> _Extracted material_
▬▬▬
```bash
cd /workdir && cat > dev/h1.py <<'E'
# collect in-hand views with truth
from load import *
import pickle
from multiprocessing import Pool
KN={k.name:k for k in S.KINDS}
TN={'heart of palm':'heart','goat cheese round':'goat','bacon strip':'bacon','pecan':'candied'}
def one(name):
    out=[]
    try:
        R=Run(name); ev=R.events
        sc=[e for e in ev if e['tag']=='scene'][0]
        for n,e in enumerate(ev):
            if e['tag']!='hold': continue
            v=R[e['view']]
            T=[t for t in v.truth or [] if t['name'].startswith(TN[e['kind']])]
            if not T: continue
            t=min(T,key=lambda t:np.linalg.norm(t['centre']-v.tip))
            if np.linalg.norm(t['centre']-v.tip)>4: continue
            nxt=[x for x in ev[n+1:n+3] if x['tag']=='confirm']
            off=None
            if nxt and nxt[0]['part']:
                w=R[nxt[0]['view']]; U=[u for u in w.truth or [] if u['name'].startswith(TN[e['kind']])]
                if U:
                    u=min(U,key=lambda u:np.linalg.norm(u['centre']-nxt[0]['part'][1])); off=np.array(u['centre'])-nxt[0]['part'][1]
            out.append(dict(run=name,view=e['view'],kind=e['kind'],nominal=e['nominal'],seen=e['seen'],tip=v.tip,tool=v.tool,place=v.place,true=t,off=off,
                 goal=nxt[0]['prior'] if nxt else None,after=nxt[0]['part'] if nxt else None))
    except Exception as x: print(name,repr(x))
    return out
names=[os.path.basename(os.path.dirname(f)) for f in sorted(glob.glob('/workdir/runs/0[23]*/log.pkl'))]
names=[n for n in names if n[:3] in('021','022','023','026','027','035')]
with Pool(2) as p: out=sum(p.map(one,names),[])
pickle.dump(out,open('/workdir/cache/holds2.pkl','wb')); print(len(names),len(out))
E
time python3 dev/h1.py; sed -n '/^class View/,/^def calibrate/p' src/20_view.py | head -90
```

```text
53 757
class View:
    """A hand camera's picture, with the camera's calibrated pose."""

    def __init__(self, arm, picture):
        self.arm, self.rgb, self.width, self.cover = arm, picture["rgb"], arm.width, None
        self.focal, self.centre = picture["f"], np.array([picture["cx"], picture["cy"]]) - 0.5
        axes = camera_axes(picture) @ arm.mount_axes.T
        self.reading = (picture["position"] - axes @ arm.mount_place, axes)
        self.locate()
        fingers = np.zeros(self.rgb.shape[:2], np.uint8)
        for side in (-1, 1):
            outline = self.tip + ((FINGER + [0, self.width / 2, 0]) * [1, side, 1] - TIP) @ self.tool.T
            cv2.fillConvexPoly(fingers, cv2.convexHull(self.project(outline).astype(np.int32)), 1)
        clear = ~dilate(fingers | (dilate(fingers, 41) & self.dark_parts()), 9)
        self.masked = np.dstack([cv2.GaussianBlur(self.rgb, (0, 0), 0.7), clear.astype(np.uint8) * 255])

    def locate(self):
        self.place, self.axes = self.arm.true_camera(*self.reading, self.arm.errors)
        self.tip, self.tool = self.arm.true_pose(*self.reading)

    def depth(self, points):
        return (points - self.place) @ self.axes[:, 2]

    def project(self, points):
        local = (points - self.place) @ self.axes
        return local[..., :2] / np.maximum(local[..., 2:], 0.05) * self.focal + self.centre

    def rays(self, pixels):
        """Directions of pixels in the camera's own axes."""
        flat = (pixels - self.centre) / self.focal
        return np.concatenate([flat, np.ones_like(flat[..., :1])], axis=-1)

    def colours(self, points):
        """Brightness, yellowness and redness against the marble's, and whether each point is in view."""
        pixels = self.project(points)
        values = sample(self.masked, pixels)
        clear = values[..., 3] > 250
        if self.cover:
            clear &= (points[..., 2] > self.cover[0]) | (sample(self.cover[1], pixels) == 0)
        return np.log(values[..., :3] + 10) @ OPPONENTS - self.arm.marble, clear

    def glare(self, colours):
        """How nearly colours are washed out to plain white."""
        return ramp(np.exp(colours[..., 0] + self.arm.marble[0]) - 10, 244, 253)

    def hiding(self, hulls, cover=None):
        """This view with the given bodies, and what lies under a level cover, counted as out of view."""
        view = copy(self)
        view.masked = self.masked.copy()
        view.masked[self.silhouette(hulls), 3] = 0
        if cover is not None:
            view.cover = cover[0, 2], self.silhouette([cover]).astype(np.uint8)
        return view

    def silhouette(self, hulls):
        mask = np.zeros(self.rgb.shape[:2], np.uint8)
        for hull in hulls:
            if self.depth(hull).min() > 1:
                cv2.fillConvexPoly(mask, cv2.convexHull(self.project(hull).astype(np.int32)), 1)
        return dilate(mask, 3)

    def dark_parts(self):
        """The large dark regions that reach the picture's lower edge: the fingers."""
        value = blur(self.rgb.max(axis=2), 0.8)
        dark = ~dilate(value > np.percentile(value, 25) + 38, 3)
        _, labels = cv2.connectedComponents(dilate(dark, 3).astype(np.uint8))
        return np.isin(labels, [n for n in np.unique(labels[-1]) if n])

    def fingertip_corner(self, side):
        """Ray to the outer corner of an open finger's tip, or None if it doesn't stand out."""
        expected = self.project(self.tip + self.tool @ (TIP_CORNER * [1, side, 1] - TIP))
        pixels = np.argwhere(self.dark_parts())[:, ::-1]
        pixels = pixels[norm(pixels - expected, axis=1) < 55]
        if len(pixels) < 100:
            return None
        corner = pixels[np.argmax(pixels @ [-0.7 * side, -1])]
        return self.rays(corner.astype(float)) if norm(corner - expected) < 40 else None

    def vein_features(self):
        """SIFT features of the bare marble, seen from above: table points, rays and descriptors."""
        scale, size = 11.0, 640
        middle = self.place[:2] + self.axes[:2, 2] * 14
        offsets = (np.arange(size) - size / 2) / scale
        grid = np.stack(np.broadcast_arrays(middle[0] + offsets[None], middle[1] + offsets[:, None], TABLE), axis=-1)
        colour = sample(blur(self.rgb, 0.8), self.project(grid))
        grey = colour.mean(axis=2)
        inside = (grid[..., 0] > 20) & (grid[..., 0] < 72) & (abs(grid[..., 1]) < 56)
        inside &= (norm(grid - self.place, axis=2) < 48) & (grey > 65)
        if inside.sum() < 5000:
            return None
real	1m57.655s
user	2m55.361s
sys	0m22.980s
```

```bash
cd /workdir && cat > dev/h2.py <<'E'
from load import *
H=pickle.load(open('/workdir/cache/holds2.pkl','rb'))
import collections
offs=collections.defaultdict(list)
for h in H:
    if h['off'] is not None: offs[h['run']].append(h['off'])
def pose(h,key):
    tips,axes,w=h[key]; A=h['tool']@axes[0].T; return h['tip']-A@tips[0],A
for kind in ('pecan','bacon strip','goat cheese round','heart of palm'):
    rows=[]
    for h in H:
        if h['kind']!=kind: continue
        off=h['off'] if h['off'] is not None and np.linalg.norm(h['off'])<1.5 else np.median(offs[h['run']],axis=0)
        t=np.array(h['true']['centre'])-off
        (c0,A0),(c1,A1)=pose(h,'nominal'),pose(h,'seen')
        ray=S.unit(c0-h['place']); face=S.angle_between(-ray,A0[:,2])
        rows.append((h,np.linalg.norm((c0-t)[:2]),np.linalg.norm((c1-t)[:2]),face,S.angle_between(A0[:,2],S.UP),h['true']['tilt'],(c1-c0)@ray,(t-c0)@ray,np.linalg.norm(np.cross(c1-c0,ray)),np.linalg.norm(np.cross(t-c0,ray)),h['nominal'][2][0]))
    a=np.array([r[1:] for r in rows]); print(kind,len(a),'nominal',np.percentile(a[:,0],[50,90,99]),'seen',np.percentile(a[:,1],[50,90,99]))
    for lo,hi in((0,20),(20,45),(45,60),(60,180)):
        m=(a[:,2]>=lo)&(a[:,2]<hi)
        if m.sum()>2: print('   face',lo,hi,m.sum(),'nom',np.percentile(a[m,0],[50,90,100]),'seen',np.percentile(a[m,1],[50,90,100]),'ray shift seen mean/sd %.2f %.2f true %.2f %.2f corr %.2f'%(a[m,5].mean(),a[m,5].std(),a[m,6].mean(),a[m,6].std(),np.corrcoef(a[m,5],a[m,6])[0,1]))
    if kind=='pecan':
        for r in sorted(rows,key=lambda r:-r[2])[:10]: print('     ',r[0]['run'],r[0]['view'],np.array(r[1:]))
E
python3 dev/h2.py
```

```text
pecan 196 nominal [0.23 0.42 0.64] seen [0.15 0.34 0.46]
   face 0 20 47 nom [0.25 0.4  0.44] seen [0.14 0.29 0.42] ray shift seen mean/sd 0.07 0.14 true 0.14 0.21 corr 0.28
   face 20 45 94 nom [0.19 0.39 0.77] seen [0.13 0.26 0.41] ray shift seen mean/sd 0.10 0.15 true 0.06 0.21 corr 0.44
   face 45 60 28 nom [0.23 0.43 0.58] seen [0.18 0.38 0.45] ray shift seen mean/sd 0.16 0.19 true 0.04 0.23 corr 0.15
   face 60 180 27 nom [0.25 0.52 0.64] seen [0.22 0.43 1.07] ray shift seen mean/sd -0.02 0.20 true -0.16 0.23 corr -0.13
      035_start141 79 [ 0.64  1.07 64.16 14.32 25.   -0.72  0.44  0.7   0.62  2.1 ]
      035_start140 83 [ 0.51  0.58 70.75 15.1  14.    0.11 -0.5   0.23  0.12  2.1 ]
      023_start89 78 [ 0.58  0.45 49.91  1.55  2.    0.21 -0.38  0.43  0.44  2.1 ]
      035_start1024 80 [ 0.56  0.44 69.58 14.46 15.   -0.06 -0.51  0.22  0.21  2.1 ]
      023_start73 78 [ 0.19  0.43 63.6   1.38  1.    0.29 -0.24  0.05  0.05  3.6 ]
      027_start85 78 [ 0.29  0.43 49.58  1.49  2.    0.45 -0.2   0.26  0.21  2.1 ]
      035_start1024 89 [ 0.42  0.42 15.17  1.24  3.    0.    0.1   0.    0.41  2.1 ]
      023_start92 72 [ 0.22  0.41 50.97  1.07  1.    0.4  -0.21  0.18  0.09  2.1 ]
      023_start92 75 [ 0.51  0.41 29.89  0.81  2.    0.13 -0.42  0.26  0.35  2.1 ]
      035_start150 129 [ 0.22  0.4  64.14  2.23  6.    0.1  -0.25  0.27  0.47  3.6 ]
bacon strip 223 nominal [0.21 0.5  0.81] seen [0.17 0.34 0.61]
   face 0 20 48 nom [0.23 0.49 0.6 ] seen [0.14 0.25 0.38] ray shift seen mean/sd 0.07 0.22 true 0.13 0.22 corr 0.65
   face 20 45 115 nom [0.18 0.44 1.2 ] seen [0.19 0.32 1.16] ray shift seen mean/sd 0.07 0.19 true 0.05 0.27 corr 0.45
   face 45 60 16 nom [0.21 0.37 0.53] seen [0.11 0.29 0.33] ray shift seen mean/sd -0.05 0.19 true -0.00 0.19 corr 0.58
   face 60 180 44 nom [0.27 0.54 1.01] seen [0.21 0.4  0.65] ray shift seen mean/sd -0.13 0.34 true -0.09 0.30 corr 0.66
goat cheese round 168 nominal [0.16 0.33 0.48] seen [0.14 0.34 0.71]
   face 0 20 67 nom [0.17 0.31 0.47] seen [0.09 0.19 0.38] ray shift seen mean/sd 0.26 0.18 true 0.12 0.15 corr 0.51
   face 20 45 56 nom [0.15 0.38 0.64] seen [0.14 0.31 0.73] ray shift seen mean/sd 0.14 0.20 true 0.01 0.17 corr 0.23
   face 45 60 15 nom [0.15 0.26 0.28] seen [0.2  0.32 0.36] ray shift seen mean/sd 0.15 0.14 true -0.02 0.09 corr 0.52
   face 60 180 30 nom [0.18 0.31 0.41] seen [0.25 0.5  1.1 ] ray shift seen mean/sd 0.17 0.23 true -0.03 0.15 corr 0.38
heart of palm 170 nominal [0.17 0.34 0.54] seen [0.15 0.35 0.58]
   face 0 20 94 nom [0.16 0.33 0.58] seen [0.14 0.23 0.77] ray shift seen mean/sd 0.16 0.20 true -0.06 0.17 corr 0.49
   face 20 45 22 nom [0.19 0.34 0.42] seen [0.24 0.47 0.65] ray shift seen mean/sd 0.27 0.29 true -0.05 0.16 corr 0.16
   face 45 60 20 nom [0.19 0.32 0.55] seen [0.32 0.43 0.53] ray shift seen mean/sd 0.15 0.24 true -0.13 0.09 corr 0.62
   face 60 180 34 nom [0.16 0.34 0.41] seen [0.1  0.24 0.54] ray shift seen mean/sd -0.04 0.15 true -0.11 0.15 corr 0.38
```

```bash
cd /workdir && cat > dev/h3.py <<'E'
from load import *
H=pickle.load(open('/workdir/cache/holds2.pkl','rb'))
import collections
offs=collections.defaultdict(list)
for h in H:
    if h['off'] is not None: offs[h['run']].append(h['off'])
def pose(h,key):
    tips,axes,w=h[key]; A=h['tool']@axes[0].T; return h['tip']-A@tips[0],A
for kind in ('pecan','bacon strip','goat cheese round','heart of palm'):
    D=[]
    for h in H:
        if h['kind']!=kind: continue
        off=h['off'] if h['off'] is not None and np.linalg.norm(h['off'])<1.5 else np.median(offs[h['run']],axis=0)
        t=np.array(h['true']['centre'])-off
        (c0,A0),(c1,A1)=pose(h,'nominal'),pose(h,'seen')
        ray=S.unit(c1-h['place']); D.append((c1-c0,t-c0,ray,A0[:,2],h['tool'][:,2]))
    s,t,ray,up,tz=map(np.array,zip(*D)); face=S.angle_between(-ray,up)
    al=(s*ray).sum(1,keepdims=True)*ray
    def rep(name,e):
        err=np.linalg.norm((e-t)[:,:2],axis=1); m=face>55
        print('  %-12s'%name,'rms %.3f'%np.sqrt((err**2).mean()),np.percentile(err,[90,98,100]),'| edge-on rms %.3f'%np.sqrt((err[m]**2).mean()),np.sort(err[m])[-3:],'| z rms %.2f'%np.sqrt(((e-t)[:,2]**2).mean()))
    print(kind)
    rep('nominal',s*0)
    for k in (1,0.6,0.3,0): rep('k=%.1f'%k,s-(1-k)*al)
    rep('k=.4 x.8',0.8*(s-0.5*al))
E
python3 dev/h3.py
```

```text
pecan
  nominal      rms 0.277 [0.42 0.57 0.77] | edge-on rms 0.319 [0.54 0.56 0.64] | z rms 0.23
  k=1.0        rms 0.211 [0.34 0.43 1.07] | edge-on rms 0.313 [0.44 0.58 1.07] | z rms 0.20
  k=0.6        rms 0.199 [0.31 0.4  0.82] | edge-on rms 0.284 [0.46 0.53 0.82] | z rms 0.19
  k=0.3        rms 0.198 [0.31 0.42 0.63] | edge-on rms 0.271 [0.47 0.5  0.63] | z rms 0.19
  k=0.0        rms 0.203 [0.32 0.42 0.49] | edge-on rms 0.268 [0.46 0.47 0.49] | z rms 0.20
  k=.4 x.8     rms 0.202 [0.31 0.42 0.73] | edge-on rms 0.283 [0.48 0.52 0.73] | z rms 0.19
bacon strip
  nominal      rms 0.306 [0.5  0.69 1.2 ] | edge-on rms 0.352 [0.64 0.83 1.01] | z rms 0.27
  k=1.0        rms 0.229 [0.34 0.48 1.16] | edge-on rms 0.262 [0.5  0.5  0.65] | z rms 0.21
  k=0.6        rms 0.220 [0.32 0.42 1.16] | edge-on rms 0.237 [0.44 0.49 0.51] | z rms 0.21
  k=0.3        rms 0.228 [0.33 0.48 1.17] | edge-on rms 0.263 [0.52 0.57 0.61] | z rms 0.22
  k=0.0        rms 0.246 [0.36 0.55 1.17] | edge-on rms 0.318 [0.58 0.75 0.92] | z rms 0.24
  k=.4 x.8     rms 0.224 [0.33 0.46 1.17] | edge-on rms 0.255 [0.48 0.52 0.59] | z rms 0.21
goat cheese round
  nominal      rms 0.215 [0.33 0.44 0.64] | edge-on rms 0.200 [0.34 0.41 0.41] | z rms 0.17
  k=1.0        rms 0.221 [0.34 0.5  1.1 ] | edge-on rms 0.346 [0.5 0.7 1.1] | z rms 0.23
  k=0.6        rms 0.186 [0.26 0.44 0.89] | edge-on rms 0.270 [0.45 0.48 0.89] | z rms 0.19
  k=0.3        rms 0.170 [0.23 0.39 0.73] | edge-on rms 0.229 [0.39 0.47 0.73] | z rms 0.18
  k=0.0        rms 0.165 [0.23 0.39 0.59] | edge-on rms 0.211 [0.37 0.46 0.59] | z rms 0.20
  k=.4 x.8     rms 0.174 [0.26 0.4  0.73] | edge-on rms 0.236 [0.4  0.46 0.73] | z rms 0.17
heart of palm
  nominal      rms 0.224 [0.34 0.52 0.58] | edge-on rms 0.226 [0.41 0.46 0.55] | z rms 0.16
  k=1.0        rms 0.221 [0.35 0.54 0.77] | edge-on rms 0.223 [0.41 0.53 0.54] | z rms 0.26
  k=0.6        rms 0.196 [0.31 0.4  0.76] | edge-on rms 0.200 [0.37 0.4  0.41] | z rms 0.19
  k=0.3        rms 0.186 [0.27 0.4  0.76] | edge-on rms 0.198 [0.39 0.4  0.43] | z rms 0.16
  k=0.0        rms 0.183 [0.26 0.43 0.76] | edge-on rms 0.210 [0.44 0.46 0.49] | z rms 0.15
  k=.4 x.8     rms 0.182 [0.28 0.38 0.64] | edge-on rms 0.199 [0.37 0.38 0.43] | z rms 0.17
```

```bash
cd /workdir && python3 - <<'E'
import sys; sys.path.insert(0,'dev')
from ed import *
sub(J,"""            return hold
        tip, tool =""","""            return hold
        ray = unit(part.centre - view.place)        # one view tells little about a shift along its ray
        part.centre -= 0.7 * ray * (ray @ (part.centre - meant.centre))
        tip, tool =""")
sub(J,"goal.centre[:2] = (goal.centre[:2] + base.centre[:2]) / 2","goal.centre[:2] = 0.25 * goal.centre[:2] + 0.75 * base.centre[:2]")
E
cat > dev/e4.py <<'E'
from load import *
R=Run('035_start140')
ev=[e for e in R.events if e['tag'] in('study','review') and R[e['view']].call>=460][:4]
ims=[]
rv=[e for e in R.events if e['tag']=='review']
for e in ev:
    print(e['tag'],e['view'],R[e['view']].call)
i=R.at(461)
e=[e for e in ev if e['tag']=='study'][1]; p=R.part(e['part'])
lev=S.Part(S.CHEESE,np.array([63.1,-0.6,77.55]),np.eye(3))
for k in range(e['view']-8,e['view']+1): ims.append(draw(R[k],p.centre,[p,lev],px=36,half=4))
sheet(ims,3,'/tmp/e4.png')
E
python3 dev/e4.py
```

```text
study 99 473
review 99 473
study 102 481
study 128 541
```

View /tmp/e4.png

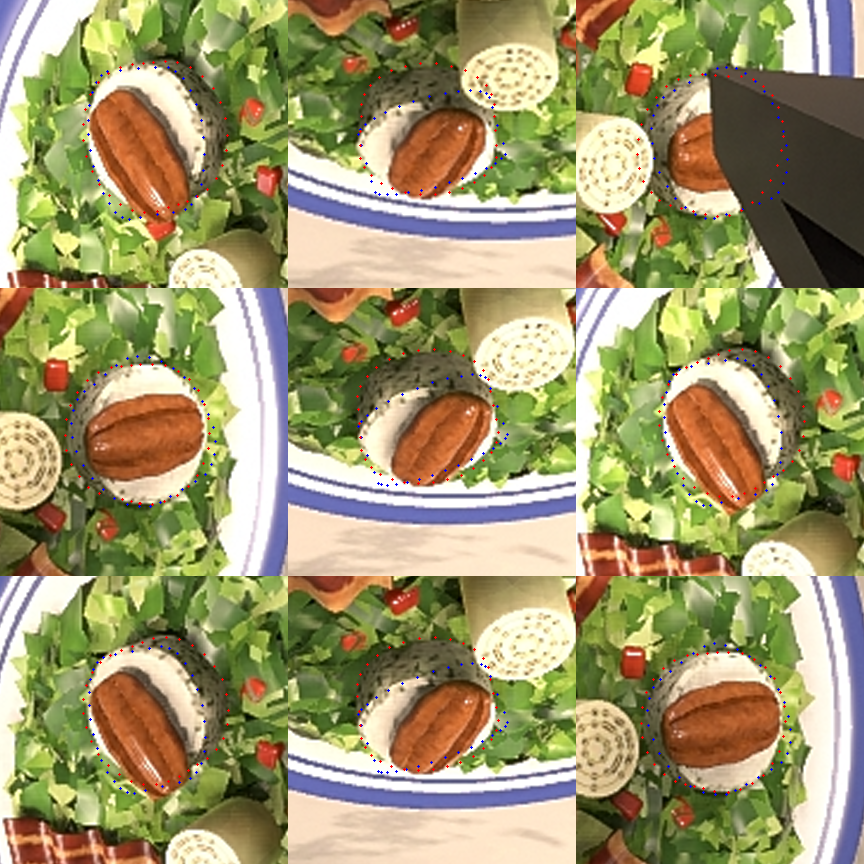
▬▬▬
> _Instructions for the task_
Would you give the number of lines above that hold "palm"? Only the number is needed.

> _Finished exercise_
5